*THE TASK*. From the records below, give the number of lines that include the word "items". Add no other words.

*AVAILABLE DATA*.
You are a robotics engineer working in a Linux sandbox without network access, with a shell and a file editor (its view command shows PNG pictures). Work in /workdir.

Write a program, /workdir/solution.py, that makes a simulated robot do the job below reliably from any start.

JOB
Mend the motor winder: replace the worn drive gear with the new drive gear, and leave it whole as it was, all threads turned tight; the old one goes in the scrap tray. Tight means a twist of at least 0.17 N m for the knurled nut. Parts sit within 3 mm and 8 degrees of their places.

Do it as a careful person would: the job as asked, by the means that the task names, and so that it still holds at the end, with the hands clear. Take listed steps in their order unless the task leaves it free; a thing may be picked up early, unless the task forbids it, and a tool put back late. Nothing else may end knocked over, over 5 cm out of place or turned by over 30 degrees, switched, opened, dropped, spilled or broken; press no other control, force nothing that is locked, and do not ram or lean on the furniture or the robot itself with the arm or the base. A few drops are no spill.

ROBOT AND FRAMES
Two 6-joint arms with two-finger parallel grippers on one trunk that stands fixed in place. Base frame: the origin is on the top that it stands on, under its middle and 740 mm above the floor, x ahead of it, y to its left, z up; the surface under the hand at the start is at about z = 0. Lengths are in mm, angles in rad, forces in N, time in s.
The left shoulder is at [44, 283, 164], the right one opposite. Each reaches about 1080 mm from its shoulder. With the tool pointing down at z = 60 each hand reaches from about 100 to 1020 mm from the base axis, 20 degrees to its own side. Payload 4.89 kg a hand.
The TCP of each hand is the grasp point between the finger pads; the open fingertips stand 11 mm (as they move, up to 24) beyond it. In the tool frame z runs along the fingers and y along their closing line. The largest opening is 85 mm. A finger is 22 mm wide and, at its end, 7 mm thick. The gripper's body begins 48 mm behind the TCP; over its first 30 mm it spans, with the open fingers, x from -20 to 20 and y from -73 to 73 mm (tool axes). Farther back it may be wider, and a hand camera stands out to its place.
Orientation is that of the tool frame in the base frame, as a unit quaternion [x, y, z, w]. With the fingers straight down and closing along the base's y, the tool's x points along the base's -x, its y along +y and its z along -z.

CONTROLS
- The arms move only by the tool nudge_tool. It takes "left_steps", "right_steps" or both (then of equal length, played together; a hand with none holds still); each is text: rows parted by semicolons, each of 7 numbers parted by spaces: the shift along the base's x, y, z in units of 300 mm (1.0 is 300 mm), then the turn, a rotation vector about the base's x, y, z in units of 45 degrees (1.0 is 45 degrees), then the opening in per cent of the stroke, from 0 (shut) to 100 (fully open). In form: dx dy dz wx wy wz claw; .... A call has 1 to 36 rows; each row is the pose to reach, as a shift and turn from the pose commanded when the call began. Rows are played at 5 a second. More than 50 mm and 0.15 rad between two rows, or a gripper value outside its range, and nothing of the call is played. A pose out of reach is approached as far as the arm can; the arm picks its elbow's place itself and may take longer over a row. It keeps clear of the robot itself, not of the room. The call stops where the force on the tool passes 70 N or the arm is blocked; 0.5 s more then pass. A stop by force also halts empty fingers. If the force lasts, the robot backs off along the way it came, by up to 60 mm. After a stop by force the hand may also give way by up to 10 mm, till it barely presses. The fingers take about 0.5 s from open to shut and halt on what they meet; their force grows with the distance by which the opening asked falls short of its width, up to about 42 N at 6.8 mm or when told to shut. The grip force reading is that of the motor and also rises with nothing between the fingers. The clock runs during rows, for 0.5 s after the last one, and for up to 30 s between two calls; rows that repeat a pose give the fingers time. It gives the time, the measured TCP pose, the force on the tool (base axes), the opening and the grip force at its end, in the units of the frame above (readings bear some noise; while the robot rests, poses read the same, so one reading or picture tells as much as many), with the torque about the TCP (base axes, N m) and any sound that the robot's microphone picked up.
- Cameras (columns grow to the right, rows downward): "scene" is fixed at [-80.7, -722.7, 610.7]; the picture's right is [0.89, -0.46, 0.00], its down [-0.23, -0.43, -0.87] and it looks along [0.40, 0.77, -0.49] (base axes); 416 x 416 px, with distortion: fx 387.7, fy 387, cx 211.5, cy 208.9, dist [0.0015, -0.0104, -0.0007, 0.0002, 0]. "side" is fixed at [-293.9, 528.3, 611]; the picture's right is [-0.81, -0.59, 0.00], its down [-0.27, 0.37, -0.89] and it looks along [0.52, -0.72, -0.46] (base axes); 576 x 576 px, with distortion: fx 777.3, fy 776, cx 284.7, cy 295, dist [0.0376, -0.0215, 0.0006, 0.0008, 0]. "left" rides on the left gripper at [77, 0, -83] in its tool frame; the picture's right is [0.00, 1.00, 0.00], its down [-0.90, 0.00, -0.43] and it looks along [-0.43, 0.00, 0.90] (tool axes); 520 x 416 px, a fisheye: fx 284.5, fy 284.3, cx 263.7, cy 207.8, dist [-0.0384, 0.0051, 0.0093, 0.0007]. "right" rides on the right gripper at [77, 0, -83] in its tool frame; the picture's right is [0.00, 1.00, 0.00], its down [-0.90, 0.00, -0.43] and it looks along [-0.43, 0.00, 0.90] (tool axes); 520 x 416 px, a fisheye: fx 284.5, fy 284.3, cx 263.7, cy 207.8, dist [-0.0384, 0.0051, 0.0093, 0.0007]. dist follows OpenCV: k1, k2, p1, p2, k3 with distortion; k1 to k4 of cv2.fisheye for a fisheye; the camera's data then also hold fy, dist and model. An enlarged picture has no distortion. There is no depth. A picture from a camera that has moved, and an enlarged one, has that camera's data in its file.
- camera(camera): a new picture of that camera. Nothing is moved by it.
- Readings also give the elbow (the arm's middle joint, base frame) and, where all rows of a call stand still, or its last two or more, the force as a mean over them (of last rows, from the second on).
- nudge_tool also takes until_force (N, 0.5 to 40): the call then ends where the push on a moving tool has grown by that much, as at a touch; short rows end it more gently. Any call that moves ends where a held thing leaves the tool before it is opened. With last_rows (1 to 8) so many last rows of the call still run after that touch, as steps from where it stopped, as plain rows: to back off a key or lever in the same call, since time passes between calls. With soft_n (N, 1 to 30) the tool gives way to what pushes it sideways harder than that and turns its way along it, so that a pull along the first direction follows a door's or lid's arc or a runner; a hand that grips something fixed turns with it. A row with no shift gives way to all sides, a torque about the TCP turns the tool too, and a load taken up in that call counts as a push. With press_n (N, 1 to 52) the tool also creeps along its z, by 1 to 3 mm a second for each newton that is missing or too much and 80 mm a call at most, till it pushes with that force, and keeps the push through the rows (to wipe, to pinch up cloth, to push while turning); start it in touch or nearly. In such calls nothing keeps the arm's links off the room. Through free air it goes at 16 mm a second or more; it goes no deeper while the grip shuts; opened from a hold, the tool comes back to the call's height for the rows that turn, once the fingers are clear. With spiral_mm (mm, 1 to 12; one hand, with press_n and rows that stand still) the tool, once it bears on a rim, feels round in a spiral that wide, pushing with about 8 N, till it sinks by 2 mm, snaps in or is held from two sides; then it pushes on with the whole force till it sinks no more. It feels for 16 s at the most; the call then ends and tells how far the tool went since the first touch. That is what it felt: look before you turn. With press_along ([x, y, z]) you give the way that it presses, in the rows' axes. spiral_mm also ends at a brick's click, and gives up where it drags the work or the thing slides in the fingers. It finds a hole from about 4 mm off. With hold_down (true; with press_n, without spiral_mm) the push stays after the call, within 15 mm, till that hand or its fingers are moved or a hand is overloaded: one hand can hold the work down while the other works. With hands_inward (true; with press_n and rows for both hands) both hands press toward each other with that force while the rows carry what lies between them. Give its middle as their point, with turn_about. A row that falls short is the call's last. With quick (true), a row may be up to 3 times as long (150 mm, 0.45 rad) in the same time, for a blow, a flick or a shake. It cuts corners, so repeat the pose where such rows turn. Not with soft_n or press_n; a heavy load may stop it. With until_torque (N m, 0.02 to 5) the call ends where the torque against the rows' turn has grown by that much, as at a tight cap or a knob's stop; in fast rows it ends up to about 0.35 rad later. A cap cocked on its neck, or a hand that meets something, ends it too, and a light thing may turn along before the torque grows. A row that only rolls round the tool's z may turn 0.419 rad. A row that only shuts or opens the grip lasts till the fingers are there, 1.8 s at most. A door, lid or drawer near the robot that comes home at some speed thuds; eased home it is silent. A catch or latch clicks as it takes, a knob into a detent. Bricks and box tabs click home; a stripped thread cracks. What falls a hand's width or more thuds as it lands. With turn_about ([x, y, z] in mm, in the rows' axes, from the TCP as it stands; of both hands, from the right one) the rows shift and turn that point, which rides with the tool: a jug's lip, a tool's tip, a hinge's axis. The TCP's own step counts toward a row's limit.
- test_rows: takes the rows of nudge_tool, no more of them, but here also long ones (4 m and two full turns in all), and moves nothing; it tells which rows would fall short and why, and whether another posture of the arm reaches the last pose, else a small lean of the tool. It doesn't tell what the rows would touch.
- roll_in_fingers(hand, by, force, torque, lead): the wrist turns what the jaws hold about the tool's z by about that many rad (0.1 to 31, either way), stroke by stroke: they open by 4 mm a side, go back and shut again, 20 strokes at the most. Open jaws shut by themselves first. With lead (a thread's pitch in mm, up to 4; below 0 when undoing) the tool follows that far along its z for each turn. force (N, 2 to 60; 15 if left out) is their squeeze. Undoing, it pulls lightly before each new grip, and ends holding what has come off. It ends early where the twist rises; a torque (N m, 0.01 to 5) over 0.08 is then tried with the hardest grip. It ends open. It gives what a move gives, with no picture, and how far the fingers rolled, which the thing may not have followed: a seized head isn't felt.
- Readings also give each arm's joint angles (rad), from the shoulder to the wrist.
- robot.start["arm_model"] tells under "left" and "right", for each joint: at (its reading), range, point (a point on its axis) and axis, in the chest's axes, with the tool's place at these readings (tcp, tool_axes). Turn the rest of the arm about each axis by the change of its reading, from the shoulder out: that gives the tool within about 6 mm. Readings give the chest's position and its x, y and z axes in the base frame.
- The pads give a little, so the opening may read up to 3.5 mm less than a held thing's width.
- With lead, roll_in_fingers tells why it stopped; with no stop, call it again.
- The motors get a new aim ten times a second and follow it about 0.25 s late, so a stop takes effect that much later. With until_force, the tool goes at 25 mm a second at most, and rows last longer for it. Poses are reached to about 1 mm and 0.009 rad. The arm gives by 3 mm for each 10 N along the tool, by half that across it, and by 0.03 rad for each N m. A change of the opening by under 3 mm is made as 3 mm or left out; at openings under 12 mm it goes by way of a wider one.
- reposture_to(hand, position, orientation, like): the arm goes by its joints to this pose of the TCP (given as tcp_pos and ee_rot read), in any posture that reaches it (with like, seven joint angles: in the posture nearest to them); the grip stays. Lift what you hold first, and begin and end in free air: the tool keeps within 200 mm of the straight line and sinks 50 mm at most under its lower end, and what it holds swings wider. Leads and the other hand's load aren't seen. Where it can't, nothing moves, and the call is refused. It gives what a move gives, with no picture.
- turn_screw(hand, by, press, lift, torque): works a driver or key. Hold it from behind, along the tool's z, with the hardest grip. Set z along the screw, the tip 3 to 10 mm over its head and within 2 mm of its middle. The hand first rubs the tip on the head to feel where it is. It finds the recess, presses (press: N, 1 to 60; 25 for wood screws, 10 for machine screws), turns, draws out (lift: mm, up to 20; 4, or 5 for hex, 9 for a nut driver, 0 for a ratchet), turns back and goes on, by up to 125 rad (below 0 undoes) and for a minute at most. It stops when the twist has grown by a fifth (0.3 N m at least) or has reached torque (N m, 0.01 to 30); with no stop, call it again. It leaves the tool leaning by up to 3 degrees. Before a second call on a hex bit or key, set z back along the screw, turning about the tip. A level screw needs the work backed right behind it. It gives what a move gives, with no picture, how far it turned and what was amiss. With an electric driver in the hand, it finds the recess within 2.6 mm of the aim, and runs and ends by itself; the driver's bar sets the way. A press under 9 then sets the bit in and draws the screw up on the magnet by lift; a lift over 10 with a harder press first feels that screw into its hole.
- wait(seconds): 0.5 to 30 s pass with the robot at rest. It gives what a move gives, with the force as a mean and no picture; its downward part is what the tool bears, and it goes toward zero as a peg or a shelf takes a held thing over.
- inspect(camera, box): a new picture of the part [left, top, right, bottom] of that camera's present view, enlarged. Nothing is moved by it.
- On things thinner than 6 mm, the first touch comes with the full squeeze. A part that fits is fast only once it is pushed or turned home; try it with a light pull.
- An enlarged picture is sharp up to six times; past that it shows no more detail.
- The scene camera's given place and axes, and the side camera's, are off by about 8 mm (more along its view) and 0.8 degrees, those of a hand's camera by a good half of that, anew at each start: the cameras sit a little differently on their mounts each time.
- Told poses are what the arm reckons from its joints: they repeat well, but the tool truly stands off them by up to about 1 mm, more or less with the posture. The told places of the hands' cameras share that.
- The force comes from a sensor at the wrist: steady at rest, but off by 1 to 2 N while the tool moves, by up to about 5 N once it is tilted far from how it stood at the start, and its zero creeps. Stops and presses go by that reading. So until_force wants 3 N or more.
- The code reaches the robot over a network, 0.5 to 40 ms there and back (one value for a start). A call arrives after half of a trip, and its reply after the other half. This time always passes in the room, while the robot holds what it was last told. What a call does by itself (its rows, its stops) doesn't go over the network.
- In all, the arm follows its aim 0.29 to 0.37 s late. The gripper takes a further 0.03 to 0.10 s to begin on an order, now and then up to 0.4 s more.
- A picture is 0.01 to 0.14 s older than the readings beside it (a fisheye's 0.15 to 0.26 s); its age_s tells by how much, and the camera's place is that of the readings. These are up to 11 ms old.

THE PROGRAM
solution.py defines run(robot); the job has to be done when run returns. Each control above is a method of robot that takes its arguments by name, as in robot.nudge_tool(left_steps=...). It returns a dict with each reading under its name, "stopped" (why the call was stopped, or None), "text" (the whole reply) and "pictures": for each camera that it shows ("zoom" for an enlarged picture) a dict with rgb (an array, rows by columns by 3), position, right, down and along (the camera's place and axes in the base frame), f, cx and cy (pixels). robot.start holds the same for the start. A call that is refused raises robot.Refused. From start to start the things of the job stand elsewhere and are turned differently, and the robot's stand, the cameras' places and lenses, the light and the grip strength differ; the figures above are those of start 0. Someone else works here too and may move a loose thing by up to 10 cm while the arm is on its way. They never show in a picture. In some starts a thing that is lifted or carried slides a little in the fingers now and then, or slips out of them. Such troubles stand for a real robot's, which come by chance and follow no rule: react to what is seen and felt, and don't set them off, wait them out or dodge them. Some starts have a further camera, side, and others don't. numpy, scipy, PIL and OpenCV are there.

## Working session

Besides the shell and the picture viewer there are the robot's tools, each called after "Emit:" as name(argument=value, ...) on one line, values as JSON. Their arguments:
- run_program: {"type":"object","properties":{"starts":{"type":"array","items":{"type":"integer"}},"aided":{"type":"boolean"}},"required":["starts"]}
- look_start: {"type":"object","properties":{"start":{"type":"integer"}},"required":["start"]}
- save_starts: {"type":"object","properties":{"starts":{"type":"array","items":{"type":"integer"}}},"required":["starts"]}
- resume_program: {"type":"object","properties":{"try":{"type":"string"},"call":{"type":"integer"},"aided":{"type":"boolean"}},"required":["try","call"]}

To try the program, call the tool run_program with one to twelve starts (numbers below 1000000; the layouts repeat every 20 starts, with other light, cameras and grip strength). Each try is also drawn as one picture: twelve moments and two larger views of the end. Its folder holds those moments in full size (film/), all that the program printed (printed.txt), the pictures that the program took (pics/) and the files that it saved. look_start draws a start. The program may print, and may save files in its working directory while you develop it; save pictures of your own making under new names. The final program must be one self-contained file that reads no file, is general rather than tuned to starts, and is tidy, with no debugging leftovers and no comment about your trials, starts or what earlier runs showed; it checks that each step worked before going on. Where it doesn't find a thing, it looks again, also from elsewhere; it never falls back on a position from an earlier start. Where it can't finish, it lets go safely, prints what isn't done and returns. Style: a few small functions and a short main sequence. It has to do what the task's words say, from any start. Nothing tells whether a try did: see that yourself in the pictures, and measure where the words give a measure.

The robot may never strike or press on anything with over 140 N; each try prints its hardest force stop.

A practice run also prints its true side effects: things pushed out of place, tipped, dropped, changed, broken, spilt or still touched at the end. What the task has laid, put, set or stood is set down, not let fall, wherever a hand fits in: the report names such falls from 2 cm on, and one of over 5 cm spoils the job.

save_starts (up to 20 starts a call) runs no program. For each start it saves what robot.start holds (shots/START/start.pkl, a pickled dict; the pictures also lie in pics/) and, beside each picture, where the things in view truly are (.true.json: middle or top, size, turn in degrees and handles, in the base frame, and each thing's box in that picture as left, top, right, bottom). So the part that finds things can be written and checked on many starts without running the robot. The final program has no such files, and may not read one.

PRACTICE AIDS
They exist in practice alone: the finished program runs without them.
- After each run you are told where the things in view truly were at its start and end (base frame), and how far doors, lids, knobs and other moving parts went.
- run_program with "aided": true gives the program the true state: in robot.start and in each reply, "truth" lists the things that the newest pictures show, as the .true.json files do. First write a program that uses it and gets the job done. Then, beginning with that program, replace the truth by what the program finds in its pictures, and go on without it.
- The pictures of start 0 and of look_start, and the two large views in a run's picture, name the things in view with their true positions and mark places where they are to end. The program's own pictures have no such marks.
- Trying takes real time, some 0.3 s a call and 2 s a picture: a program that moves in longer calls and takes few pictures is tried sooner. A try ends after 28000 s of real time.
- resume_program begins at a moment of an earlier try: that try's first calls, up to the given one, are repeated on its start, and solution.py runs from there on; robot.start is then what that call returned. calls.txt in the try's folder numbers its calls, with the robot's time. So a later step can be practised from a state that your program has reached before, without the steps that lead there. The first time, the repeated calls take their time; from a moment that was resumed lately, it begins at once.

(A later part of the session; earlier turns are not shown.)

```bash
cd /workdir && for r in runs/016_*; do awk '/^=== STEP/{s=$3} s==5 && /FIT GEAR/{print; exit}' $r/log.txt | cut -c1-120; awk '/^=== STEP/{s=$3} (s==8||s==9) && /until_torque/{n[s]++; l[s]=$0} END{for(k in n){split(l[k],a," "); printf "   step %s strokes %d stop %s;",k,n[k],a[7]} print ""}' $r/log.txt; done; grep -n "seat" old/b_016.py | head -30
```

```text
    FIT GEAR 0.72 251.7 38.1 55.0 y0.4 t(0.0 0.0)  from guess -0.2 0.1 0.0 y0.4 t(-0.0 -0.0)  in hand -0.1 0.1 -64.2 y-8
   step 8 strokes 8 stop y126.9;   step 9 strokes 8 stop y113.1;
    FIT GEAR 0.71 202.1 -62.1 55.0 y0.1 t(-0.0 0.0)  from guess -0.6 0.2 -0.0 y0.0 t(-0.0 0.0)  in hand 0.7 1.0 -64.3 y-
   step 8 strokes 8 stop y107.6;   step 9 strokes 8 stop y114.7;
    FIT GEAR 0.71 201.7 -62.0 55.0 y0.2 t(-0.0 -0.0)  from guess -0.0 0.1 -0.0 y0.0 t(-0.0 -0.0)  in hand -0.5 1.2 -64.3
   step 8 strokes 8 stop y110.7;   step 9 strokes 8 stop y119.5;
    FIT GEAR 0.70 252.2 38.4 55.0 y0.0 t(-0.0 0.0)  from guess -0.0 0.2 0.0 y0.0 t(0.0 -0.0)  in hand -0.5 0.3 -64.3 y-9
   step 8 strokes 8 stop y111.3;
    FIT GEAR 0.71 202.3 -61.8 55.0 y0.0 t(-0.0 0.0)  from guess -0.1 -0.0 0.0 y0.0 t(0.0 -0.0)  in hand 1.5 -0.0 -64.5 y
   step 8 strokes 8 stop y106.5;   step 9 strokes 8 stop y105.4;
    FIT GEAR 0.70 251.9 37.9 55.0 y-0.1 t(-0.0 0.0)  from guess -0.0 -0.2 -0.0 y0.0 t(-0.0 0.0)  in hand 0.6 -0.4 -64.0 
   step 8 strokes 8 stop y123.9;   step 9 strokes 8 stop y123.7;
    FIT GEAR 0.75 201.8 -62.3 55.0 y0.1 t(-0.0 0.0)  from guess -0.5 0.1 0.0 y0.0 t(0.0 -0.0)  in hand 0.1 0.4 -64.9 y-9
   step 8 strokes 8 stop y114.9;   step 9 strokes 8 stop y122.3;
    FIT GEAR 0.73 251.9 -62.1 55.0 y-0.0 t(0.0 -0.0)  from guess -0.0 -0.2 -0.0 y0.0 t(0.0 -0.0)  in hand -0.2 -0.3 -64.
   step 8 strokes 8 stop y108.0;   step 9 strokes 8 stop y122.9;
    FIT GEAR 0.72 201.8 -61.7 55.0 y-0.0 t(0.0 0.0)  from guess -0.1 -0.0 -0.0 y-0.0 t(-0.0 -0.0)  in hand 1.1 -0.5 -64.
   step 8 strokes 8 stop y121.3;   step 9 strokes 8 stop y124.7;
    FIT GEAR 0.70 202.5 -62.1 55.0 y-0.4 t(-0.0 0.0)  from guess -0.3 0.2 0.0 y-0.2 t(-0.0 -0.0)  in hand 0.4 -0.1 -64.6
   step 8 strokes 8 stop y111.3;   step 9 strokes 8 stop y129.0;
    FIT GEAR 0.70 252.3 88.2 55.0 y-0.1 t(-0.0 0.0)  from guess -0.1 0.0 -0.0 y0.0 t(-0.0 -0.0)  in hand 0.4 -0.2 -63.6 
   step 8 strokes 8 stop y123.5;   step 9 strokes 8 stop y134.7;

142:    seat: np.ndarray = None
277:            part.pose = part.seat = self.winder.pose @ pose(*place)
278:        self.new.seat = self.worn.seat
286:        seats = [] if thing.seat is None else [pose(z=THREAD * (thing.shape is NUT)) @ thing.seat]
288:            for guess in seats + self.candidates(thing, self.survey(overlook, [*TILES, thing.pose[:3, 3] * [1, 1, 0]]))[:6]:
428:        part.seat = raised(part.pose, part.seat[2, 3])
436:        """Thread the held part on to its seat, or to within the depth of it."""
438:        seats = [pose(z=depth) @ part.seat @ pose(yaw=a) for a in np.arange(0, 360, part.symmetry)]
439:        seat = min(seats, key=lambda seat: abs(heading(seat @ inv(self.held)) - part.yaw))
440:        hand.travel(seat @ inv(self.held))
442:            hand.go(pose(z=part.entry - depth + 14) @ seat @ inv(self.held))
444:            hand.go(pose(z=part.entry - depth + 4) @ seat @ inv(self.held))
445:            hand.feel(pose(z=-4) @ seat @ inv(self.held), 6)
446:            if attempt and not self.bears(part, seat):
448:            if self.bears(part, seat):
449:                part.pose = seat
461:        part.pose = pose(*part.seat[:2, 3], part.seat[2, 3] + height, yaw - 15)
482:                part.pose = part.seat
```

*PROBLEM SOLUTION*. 2